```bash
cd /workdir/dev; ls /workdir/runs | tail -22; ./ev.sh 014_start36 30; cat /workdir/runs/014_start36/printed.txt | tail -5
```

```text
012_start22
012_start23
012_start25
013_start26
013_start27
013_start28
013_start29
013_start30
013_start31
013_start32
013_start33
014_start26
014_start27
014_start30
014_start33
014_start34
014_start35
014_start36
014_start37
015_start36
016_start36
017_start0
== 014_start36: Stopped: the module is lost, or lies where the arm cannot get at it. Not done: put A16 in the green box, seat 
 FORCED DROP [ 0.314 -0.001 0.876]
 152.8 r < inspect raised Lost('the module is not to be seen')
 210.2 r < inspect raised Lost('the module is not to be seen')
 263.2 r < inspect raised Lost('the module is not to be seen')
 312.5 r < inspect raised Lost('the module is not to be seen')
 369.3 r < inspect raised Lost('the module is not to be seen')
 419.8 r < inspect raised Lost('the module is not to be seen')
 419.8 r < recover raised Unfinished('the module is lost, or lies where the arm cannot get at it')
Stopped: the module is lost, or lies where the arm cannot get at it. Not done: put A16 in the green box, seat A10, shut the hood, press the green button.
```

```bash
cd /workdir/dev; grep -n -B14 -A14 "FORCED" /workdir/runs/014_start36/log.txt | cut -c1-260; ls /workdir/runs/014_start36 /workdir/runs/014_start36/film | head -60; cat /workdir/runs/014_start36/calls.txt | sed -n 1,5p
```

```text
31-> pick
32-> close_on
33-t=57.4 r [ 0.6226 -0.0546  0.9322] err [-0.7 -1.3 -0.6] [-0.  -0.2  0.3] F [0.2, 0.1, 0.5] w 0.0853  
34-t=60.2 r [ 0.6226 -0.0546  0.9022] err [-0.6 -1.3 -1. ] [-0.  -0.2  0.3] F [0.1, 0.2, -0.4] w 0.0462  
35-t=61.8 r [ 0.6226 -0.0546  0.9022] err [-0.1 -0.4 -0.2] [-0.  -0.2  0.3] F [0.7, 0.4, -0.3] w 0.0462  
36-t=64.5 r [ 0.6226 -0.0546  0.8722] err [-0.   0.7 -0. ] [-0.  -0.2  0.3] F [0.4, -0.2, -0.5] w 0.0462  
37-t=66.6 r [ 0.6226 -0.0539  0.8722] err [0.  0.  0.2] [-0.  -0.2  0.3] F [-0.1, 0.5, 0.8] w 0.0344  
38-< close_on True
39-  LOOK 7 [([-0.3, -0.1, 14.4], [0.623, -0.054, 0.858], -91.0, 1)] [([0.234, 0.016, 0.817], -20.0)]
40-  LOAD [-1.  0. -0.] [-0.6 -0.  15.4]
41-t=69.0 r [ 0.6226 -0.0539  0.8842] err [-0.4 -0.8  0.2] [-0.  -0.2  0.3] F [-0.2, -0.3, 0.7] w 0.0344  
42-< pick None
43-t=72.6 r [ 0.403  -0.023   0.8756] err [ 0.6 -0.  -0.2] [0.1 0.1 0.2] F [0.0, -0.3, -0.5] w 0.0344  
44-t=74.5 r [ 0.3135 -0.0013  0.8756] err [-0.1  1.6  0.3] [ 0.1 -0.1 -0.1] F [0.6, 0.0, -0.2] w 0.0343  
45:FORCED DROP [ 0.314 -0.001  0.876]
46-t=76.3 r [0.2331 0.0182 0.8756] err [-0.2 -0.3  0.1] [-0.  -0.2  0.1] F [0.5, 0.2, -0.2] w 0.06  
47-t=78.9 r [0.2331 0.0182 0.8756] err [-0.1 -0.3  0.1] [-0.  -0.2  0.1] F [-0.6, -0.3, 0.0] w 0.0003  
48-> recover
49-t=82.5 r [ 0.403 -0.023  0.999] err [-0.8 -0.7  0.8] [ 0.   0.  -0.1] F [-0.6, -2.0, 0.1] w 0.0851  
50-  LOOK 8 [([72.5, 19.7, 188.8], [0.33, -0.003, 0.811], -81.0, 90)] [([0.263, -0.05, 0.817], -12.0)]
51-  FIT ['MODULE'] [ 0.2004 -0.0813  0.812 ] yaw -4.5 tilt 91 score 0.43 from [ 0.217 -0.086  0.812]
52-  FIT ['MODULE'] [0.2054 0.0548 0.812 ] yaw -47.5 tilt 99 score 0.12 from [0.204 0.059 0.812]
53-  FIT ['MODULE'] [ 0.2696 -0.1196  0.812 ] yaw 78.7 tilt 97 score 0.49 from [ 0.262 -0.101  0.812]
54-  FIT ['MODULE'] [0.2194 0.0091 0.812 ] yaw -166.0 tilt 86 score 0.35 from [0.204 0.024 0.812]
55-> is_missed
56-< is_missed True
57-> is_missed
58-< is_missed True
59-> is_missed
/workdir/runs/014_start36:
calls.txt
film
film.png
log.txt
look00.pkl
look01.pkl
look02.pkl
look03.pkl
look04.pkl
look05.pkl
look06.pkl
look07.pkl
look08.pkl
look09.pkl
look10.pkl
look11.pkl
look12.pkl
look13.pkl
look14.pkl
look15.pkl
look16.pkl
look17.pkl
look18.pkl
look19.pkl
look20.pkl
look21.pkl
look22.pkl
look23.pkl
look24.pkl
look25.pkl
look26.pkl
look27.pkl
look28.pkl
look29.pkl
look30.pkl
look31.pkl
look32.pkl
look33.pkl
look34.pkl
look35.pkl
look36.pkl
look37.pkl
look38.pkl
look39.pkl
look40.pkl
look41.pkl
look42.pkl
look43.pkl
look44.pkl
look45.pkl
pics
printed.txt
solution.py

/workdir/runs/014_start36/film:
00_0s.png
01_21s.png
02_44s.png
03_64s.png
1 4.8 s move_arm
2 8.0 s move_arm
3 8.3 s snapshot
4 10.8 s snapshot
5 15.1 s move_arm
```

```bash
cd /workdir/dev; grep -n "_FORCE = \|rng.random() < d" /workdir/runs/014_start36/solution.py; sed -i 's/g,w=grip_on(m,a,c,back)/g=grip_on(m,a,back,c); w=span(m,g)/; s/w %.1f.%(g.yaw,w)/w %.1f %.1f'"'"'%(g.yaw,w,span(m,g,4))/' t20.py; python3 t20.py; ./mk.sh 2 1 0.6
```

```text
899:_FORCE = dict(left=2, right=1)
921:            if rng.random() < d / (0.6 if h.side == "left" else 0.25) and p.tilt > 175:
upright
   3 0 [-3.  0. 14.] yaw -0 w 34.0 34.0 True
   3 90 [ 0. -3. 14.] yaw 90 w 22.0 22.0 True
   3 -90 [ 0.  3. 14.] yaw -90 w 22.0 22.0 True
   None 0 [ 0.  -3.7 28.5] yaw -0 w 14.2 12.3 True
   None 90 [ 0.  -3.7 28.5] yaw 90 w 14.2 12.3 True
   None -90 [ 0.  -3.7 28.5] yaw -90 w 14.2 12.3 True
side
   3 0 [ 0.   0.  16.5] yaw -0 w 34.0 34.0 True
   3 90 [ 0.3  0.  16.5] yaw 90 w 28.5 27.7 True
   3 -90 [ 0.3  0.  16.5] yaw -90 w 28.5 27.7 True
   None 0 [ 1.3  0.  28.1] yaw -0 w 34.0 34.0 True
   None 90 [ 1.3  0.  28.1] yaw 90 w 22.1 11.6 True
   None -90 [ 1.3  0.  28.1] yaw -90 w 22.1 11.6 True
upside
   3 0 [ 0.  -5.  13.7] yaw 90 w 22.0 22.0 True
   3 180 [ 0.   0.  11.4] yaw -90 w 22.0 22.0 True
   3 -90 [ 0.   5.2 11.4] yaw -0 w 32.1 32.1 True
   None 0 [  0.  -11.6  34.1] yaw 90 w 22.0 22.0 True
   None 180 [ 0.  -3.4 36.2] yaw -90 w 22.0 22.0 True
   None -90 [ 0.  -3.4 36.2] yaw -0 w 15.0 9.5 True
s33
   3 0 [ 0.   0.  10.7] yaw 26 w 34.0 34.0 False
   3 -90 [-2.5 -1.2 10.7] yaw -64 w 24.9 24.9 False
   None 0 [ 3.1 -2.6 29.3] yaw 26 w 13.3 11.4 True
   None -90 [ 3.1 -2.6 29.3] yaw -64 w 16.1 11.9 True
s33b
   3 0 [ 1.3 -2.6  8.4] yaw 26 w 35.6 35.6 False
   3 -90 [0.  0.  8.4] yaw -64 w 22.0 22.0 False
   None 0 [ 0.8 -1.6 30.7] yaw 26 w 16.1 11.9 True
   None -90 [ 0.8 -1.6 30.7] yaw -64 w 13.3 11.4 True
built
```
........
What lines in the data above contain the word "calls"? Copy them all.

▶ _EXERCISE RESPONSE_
cd /workdir/dev; grep -n -B14 -A14 "FORCED" /workdir/runs/014_start36/log.txt | cut -c1-260; ls /workdir/runs/014_start36 /workdir/runs/014_start36/film | head -60; cat /workdir/runs/014_start36/calls.txt | sed -n 1,5p
calls.txt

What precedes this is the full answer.